Taking apart
Vesalius
Vesalius revolutionised anatomy. Dissecting in person, inventing or borrowing new instruments at need, he inventing much of the technique (for instance, the mounting of skeletons) which is still used.  The feature of his book De Fabrica Corporis was its wonderful illustrations. In the Middle Ages there had arisen a tradition of manuscript anatomical sheets. These were what we should call mere diagrams, the body being shown in a squatting posture with indications of the correspondence of the parts of this " microcosm " with those of the " macrocosm " (the universe). Bones, muscles, arteries, veins, nerves, and sometimes reproductive organs, were put on separate diagrams. They were grossly inaccurate, but the point here is rather that they were diagrams, not naturalistic plates. These latter were the innovation of Vesalius in anatomy and of the " German fathers " in botany. It was an essential advance, but it must be noted that it was only a preparatory one. At the present time, both kinds of illustration are used, diagrams having returned for many purposes.
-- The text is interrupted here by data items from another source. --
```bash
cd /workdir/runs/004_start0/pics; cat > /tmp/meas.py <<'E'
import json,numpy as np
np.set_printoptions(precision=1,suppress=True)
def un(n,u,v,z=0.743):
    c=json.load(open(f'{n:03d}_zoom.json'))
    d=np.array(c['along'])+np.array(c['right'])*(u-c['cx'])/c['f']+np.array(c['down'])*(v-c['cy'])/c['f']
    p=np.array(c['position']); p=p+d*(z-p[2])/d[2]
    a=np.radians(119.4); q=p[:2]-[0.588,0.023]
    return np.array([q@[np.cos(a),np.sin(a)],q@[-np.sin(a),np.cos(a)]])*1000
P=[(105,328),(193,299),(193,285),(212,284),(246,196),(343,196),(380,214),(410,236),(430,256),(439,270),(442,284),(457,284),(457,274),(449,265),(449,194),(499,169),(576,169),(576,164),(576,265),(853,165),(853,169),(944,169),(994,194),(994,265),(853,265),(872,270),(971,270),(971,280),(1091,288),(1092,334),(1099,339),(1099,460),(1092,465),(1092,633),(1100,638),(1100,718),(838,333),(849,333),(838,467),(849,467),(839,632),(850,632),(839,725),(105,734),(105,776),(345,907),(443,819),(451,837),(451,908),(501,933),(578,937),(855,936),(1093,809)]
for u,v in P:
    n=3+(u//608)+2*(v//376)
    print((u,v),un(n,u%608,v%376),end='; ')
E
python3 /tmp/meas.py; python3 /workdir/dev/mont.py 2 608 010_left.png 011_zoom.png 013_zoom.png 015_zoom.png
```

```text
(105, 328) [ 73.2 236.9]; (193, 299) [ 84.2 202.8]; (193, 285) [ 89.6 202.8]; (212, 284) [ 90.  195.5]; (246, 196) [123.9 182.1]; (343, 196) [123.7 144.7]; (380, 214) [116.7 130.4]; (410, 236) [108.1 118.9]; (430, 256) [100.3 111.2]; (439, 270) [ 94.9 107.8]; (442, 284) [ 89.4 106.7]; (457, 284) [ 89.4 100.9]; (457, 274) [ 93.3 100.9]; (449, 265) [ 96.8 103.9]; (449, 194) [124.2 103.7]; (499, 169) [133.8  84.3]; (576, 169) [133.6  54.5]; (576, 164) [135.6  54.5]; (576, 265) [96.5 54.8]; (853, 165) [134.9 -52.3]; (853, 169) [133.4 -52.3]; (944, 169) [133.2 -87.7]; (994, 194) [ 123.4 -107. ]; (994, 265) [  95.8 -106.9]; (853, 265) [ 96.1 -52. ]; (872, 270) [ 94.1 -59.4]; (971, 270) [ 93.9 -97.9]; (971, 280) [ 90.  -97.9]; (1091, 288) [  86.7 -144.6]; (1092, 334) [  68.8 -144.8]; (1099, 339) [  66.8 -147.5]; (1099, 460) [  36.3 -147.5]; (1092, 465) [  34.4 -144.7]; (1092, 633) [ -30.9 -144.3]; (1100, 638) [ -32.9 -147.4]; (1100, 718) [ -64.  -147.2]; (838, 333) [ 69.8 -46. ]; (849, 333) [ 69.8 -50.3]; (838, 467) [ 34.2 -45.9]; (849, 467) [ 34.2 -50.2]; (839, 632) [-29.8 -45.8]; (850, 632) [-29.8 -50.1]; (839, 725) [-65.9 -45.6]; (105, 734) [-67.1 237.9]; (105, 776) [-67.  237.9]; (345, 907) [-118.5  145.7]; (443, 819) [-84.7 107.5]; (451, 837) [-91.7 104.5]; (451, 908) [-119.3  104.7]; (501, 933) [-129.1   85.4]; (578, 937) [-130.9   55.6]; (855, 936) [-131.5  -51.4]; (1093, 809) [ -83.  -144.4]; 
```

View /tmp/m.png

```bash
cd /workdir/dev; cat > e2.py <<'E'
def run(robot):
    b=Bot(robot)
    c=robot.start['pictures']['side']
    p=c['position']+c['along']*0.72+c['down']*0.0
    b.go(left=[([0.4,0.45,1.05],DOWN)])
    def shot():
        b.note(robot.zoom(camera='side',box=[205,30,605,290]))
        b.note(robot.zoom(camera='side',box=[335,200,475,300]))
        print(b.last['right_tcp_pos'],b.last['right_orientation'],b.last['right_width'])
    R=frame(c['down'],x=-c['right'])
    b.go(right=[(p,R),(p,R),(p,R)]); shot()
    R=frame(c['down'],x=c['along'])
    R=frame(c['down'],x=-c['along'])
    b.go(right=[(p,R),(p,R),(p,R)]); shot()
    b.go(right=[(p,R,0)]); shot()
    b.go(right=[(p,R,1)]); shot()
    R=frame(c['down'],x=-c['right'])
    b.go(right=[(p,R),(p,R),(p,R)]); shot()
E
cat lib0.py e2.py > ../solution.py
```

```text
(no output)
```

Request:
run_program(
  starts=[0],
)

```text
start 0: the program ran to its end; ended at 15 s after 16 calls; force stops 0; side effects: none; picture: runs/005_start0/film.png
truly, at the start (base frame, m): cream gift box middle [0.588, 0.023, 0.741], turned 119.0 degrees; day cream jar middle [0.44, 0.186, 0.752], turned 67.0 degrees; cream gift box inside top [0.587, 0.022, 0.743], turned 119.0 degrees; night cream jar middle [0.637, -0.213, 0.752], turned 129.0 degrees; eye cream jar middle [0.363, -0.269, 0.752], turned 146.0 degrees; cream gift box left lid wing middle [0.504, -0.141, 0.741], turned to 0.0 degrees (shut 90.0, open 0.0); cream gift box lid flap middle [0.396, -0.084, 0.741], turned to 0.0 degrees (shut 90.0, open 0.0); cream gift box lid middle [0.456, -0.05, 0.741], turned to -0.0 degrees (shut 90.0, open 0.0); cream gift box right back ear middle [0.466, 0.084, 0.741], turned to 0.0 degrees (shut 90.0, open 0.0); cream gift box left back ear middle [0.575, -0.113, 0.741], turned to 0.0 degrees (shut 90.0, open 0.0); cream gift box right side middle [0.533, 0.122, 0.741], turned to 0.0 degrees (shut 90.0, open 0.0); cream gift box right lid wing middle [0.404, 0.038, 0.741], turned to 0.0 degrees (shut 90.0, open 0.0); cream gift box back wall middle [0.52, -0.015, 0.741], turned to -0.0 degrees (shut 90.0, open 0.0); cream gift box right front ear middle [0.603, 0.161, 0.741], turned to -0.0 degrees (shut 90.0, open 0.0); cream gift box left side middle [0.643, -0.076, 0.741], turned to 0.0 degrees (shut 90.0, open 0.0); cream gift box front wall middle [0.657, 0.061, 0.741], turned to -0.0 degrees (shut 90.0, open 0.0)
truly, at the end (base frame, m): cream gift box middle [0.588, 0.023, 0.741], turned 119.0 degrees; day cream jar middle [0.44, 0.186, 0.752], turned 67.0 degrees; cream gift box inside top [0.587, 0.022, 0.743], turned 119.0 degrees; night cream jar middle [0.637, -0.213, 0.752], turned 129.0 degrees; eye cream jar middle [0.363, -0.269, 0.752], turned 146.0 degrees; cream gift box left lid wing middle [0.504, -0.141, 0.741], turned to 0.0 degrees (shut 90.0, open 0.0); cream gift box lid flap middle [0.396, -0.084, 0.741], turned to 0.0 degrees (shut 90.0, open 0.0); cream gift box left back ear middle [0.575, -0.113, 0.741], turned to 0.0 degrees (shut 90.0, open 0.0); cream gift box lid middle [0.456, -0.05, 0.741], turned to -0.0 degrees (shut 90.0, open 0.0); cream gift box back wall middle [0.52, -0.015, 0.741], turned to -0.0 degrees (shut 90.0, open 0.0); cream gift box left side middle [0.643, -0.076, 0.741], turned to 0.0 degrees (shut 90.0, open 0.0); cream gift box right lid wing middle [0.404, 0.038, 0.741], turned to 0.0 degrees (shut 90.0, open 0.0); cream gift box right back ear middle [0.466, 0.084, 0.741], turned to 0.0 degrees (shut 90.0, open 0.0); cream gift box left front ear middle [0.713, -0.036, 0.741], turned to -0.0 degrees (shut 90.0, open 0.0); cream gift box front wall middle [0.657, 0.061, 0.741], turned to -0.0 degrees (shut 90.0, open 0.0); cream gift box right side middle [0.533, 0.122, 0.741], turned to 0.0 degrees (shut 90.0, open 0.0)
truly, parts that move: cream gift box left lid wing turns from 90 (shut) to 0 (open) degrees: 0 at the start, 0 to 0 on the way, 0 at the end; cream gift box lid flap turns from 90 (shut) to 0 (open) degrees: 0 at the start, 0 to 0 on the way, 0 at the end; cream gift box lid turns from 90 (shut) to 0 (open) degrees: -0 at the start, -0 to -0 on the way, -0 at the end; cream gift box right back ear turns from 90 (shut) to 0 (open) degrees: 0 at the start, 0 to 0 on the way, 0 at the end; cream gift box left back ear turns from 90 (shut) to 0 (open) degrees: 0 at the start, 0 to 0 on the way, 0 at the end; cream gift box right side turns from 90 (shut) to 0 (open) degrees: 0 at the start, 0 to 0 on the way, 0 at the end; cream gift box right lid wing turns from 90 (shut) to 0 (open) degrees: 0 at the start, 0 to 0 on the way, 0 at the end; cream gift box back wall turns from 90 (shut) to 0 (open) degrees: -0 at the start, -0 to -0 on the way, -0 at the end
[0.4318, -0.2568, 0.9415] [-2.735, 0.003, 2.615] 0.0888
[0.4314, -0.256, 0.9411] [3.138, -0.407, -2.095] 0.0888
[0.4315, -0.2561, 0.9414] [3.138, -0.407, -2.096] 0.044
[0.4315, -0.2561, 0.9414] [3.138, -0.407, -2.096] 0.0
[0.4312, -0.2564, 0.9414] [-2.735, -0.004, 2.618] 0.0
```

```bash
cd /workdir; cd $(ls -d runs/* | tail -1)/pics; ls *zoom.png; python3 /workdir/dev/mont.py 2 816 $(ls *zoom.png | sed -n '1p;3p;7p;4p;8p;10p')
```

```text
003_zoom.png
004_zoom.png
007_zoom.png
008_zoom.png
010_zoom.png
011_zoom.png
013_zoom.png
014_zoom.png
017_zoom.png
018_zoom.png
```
In the illustrations drawn for Vesalius there is no lack of life ; but this is itself due to a touch of the abstract—to the vivid sense of the body as a living, functioning whole which is impressed on them.  This Renaissance perception was not far from the modern ideas of organism. It was also beginning to be develop to two related ones : the growth of the individual —embryology— and the comparison of man with other animals—comparative anatomy.